Para ilmuwan di Kanada mengumumkan hasil penelitiannya tentang colchicine, salah satu obat untuk mengatasi gout atau serangan asam urat. Dalam uji klinis, colchicine diklaim bisa menurunkan 21 persen risiko kematian pada pasien COVID-19.
Penelitian yang dilakukan di The Montreal Heart Institute (MHI) tersebut melibatkan 4.488 pasien. Analisis terhadap 4.159 pasien yang terkonfirmasi COVID-19 menunjukkan penggunaan colchicine memberikan manfaat berikut:
Risiko perawatan di rumah sakit turun 25 persen
Penggunaan ventilator mekanis turun 50 persen
Kematian turun 44 persen.
"Penelitian kami menunjukkan efikasi pemberian colchicine dalam mencegah fenomena badai sitokin dan mengurangi komplikasi terkait COVID-19," kata Dr Jean-Claude Tardif, Direktur MHI Research Center, dalam press release yang beredar pada Jumat (22/1/2021).
Meski terdengar menjanjikan, sejumlah pakar memberikan catatan atas temuan tersebut. Dikatakan, jumlah pasien yang membutuhkan ventilasi mekanis maupun yang meninggal terlalu sedikit sehingga sulit didapat kesimpulan yang 'firm'.
Press release yang beredar juga disebut tidak mencantumkan angka absolut dari jumlah pasien yang akhirnya dirawat di rumah sakit, membutuhkan ventilator, maupun akhirnya meninggal dunia.
"Tidak seorang pun akan langsung menyimpulkan ketika seseorang mengatakan sesuatu mendekati signifikansi statistik dan tidak bisa melihat datanya," kata Craig Spencer, Direktur Global Health in Emergency Medicine di Columbia University Medical Center, dikutip dari Statnews.
Sebelumnya, berbagai temuan tentang pengobatan COVID-19 juga tampak menjanjikan di awal namun akhirnya meredup. Salah satunya hydroxychloroquine, obat malaria yang sempat disebut-sebut ampuh untuk pasien COVID-19 tetapi akhirnya ditinggalkan.

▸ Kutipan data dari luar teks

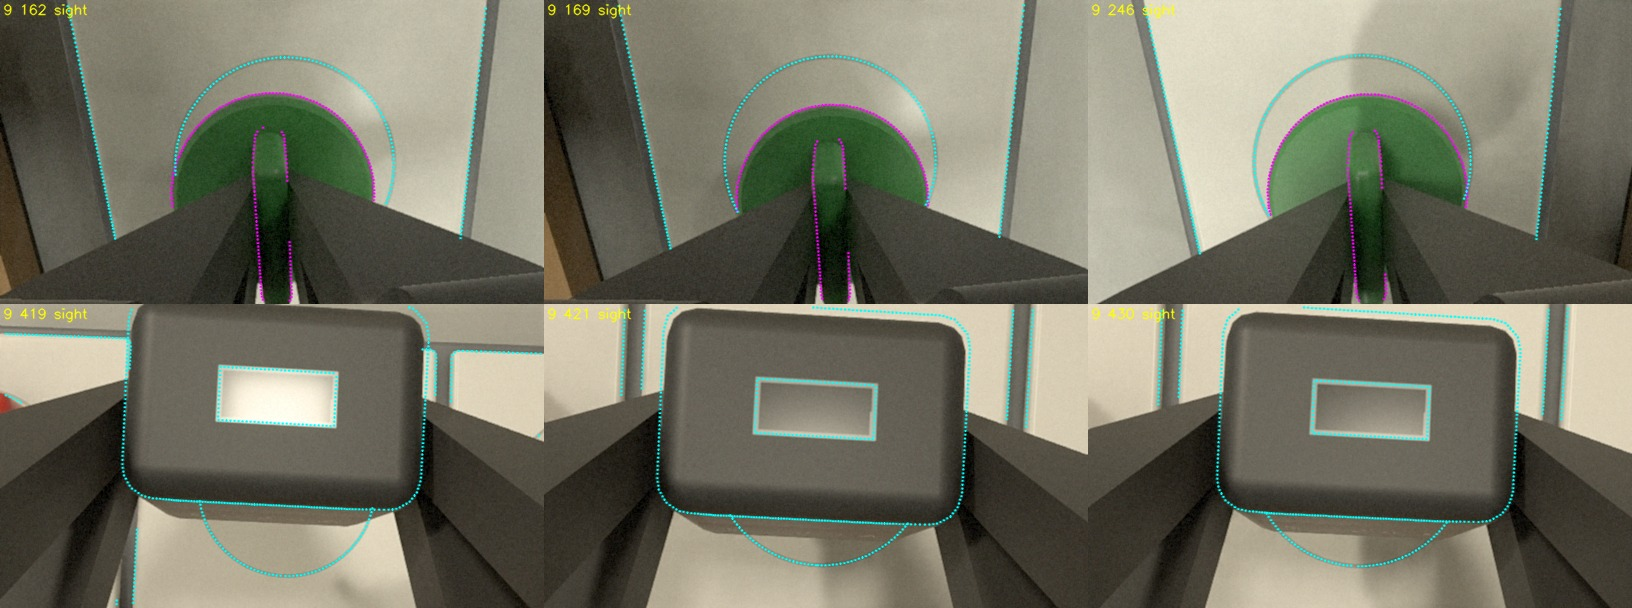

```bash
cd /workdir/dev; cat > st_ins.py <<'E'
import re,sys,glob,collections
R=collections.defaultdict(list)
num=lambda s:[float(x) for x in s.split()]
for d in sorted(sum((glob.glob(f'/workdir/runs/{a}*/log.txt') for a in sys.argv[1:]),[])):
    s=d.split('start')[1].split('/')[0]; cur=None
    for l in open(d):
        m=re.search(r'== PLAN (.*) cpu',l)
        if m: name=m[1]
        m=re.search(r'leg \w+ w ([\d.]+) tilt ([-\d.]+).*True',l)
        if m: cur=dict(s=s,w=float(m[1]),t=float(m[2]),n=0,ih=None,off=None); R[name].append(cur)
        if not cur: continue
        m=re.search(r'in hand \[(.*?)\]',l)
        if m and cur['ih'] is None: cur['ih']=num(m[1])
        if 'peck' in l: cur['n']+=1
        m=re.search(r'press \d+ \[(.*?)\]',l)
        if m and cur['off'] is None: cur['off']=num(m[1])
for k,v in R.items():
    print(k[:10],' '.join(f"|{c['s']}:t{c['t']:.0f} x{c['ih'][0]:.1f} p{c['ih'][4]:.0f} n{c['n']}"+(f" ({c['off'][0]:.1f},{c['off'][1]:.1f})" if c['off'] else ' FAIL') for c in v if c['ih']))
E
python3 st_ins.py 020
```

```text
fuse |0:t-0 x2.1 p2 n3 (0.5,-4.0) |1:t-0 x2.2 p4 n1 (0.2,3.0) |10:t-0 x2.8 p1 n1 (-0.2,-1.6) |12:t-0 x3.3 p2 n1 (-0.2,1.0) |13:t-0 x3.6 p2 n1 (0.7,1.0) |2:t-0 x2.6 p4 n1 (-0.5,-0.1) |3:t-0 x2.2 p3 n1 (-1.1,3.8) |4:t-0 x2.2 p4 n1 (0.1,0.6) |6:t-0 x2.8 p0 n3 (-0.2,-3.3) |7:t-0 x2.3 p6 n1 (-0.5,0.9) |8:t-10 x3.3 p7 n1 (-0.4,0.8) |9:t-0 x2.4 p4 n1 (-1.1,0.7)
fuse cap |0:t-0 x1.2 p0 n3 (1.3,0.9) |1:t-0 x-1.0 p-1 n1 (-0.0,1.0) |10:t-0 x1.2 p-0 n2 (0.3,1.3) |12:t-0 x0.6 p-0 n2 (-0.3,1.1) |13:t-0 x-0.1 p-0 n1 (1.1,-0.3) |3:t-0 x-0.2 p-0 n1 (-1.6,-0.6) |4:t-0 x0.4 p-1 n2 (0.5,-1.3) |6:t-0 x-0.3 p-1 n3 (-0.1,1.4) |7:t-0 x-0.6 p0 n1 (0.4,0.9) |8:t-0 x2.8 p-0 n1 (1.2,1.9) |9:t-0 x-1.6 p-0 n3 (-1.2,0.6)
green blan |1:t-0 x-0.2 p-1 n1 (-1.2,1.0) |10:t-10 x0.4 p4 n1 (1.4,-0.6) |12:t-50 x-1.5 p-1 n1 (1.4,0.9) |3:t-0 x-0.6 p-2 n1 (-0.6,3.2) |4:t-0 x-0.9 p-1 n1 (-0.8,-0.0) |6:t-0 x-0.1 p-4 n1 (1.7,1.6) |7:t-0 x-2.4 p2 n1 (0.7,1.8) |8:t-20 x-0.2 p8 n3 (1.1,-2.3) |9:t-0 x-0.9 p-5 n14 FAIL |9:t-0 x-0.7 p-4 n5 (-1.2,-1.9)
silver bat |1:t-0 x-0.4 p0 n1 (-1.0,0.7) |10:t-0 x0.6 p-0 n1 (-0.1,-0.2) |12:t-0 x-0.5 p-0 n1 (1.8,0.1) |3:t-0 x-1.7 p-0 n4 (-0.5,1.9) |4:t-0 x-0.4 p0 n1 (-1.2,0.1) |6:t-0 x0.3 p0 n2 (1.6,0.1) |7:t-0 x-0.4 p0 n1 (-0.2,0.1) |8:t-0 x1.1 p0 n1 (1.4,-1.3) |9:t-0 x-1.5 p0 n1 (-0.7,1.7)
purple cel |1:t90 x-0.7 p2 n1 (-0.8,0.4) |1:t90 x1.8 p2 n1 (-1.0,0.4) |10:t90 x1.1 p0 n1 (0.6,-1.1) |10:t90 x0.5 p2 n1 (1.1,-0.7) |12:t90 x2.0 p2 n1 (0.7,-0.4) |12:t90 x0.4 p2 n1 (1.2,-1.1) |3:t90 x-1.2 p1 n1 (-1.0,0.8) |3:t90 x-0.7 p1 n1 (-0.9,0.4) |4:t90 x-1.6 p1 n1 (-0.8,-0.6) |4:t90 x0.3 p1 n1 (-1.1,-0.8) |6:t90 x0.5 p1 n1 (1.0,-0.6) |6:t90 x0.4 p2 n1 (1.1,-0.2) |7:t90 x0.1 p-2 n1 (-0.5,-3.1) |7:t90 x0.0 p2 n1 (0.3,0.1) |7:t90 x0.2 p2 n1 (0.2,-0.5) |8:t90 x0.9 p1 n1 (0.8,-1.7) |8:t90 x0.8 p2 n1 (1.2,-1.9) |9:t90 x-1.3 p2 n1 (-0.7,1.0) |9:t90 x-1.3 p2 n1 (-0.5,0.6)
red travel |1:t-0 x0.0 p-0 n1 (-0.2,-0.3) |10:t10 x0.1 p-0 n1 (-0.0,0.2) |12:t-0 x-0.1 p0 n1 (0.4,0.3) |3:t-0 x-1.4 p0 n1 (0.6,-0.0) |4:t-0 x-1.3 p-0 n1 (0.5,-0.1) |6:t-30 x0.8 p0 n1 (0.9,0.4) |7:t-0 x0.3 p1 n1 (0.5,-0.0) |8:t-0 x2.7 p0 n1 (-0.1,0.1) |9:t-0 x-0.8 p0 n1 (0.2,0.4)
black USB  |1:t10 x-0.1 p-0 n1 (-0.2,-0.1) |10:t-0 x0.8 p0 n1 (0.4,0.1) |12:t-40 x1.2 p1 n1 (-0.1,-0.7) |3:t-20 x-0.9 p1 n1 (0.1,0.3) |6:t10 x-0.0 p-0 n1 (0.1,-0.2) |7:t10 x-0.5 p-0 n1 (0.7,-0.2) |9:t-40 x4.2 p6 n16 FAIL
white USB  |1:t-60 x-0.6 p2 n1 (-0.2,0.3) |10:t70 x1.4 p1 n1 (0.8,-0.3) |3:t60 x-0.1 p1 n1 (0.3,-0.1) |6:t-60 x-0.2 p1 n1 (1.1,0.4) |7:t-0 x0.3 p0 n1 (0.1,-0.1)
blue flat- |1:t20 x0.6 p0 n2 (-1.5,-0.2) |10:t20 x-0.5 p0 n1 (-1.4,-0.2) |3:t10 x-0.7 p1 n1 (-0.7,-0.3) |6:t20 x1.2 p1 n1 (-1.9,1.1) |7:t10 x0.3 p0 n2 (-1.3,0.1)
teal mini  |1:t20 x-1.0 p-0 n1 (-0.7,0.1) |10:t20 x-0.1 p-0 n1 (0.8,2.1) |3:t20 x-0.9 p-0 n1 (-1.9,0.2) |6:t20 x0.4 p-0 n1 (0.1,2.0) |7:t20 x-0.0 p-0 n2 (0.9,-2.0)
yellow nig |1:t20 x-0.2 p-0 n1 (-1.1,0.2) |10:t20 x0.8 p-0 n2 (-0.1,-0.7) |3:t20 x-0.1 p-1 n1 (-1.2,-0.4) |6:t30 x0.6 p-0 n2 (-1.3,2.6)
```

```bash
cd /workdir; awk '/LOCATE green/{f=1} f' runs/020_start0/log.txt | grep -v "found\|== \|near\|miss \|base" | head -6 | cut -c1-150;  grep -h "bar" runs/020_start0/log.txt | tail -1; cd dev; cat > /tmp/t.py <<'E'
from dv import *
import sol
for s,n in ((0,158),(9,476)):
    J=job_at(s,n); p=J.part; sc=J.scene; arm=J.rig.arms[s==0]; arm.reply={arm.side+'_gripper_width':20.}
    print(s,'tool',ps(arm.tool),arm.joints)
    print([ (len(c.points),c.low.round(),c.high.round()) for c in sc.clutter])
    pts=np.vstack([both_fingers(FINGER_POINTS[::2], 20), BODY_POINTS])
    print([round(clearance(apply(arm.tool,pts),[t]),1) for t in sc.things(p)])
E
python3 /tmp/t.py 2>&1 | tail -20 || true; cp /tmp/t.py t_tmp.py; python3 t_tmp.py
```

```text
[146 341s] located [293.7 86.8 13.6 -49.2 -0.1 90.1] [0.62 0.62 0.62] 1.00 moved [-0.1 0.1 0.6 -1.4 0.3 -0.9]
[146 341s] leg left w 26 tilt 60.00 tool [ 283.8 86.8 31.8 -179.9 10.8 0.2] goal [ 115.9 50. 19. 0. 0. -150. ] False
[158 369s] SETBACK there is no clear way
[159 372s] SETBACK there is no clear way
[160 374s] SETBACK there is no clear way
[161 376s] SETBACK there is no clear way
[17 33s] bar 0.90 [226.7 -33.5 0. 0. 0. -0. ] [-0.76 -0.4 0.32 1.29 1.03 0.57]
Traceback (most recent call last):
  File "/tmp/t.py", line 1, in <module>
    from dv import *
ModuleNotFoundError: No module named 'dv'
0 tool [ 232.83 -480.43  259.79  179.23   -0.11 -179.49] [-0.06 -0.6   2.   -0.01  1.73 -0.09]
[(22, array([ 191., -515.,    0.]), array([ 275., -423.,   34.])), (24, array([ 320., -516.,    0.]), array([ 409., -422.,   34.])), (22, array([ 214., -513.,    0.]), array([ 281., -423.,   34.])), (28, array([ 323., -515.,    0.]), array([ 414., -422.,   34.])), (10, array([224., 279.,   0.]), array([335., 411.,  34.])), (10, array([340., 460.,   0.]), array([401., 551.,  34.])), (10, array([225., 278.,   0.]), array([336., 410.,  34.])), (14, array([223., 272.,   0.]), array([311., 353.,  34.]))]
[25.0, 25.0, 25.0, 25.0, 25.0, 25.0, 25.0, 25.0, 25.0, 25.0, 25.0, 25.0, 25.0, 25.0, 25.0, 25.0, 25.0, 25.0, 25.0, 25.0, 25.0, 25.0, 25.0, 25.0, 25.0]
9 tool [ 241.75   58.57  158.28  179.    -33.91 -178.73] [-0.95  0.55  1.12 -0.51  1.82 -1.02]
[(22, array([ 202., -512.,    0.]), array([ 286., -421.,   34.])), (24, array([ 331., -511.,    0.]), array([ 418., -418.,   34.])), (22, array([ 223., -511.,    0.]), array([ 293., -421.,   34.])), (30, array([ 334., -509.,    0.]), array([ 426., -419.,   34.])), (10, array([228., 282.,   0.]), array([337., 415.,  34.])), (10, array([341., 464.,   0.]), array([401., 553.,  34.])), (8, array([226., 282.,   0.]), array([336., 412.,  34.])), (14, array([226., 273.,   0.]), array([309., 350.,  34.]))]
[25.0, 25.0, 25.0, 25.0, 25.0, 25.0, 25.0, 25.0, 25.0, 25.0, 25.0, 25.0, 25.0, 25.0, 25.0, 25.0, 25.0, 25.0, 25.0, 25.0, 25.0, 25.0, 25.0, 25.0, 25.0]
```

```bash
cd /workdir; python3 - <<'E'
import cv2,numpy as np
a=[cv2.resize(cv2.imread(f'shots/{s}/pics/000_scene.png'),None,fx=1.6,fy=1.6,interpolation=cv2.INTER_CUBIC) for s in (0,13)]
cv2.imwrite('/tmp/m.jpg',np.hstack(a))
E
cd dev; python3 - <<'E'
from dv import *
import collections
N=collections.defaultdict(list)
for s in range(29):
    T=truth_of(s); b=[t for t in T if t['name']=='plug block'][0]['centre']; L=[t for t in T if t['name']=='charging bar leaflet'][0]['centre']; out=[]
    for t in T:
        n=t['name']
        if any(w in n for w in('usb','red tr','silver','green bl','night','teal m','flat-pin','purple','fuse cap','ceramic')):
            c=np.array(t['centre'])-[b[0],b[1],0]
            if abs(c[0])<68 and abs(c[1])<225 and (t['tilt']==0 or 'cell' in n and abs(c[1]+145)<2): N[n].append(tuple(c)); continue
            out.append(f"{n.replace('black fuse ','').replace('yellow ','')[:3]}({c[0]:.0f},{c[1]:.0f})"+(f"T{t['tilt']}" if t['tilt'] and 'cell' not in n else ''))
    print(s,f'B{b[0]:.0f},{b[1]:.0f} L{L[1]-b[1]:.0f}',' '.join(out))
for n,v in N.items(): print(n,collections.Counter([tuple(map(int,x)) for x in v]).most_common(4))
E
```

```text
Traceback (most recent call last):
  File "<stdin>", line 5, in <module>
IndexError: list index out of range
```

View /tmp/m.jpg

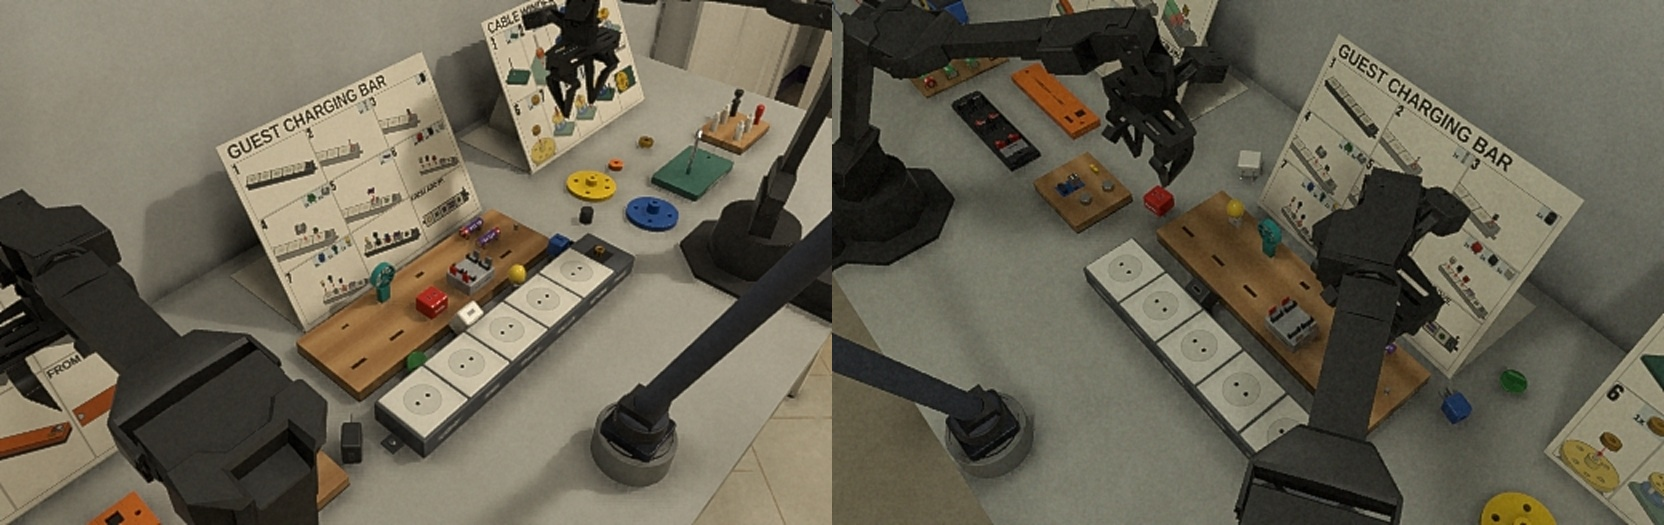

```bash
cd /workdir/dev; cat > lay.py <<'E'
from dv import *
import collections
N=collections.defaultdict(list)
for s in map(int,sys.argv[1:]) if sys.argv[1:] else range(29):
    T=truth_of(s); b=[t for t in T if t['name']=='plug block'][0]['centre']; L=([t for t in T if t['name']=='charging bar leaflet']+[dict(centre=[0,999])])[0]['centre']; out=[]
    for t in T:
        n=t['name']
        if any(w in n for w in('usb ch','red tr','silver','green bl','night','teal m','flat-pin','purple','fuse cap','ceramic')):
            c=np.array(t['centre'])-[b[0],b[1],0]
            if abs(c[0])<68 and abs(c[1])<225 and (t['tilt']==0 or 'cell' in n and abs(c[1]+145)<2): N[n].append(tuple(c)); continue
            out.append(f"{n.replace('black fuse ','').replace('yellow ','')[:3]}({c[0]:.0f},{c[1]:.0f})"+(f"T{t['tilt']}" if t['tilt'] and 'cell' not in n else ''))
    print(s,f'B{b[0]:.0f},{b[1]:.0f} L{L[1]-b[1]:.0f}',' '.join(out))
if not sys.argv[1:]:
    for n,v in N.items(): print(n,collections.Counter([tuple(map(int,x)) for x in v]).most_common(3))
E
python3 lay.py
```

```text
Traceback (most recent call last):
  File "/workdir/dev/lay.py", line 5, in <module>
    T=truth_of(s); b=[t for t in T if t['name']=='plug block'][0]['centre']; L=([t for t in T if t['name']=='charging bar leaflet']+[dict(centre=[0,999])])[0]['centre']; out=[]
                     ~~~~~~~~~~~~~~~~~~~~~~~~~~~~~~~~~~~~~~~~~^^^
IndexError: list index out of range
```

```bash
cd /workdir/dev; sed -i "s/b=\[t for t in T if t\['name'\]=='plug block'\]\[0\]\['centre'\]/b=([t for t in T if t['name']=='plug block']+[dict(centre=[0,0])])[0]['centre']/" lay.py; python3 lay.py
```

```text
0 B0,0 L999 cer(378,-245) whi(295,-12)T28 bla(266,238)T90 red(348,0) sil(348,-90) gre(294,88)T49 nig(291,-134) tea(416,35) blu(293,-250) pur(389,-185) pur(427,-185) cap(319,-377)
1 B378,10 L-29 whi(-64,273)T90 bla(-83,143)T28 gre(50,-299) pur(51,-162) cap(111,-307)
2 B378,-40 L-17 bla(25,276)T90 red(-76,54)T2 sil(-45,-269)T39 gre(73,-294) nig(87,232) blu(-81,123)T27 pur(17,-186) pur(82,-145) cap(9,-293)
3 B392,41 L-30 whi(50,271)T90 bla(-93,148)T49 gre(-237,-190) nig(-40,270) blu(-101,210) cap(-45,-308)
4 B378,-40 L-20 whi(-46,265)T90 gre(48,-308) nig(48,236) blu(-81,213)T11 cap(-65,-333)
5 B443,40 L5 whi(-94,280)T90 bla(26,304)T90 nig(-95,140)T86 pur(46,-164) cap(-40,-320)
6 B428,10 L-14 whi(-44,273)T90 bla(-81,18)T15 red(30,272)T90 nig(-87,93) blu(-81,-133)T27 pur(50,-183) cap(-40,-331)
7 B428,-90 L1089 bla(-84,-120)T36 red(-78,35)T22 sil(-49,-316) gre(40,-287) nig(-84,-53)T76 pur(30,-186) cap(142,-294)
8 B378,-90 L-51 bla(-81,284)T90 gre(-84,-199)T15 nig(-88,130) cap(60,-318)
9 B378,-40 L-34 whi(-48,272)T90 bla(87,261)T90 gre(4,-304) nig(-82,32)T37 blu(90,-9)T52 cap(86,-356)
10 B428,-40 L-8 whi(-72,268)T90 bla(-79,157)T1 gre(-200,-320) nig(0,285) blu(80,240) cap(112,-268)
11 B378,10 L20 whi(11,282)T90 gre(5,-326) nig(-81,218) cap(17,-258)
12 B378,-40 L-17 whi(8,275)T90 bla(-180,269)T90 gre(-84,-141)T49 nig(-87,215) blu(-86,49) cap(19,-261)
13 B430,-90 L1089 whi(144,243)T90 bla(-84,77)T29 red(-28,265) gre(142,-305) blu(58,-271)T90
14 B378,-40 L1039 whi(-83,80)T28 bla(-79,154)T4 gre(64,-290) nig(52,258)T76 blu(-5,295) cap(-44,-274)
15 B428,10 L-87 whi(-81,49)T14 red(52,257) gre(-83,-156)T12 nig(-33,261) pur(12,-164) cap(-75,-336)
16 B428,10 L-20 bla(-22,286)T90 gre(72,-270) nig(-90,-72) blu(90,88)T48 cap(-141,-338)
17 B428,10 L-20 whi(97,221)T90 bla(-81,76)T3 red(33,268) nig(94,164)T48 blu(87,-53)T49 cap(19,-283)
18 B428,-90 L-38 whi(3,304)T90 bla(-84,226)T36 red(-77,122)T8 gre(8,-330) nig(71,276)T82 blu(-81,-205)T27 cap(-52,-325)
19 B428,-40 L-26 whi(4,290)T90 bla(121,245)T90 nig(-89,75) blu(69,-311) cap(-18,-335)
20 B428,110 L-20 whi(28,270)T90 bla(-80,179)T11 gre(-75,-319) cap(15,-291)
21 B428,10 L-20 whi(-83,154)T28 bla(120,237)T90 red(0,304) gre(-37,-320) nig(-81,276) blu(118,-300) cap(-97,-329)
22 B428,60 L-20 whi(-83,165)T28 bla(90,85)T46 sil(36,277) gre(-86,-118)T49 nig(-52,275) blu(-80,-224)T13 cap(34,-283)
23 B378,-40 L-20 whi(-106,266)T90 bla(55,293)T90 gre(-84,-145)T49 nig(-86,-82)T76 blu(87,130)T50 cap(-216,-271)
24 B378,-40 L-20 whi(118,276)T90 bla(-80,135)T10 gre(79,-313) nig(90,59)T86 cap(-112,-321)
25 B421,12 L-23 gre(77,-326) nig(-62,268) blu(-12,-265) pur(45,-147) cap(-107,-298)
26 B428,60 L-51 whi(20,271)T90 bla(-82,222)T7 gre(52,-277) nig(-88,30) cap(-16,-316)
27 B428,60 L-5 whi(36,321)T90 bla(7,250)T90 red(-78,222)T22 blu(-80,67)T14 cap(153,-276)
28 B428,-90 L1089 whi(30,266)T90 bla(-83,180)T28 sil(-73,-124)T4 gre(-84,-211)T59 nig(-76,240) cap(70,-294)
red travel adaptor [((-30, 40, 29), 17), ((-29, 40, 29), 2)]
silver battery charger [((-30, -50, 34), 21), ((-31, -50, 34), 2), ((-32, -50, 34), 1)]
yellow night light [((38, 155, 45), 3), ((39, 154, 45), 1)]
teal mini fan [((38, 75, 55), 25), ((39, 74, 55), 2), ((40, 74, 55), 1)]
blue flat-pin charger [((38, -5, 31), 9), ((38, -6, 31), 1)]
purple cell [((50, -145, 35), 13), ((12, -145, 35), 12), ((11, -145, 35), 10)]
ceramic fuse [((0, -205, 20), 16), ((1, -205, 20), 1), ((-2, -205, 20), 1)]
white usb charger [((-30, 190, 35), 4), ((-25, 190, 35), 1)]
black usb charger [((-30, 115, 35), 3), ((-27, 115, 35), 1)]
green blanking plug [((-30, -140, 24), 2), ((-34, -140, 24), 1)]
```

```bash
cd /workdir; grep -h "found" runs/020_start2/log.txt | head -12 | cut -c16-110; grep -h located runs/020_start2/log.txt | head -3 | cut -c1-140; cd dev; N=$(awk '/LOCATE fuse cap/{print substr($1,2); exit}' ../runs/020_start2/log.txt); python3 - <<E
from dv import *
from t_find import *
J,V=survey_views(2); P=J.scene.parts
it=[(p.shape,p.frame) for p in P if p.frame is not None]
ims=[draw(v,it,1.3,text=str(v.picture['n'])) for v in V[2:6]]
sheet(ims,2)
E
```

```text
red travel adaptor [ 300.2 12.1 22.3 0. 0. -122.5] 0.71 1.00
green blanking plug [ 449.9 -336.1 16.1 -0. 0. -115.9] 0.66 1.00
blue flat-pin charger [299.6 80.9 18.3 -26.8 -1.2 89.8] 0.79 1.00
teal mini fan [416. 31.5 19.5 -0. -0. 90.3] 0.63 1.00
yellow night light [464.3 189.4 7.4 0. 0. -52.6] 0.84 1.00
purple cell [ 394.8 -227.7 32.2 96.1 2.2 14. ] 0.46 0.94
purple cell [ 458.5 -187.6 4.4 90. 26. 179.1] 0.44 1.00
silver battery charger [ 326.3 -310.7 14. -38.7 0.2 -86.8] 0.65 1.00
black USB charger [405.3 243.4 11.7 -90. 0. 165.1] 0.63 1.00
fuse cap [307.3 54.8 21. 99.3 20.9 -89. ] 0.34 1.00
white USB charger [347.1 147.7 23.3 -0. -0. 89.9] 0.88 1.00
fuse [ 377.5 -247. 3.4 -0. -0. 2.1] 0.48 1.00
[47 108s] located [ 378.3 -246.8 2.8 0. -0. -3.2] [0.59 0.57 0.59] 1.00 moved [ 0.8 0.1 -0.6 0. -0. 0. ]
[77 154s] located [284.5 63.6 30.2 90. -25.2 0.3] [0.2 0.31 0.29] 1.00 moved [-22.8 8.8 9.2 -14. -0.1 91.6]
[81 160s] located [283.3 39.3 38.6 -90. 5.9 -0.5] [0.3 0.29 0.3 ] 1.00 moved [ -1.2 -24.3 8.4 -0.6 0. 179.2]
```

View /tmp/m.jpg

https://indomovie28.net/movies/skandal-cinta-babi-ngepet/
Varian Baru Corona Inggris Disebut 30 Persen Lebih Mematikan, Ini Alasannya
- Varian baru Corona Inggris yang terbukti lebih menular, kini diklaim lebih mematikan daripada mutasi Corona lain yang ditemukan. Hal ini disampaikan Perdana Menteri Inggris dan para ilmuwan setempat.
"Varian virus Corona Inggris yang baru mungkin 30 persen lebih mematikan," sebut Boris Johnson, pada Jumat (22/1/2021), dikutip dari The Guardian.
Para peneliti di New and Emerging Respiratory Virus Threats Advisory Group (Nervtag) menyimpulkan varian baru Corona ini bisa meningkatkan angka kematian hingga 30-40 persen.
Hal ini berdasarkan temuan mereka terkait data pasien COVID-19 yang kemudian meninggal di Inggris. Disimpulkan, bahwa ada peningkatan 1,3 kali lipat dalam risiko kematian.
Kepala penasihat ilmiah pemerintah Inggris, Patrick Vallance, menjelaskan skala perbedaan yang terpapar COVID-19 antara varian baru dan varian aslinya.
"Setiap 1.000 orang berusia 60 tahun yang terinfeksi dengan varian baru Corona, mungkin 13 atau 14 orang diperkirakan akan meninggal, dibandingkan dengan 10 dari 1.000 untuk varian yang asli," sebutnya.
Ia juga menjelaskan, varian baru Corona ini memiliki risiko penularan lebih tinggi hingga 70 persen. Menurutnya, semua usia bisa terinfeksi varian baru Corona ini.
"Tidak ada usia preferensial, itu dapat menyerang siapa saja pada usia berapa pun, seperti varian aslinya, virus aslinya," kata Vallance.
Varian baru Corona Inggris yaitu B117 semakin umum ditemukan. Setidaknya sudah ada 60 negara yang mengidentifikasi varian tersebut, berdasarkan laporan WHO.
Para ilmuwan kini mendesak pembatasan di Inggris diperketat. Begitu juga dengan para pemimpin di Uni Eropa, mendorong pertimbangan memperketat pembatasan, demi melawan varian baru Corona Inggris.
"Saat ini, tingkat penularannya sangat tinggi, dan saya pikir kita harus realistis tentang itu," kata Boris Johnson.
"Saya pikir kita harus hidup dengan virus Corona dengan satu atau cara lain dalam waktu yang lama," lanjutnya.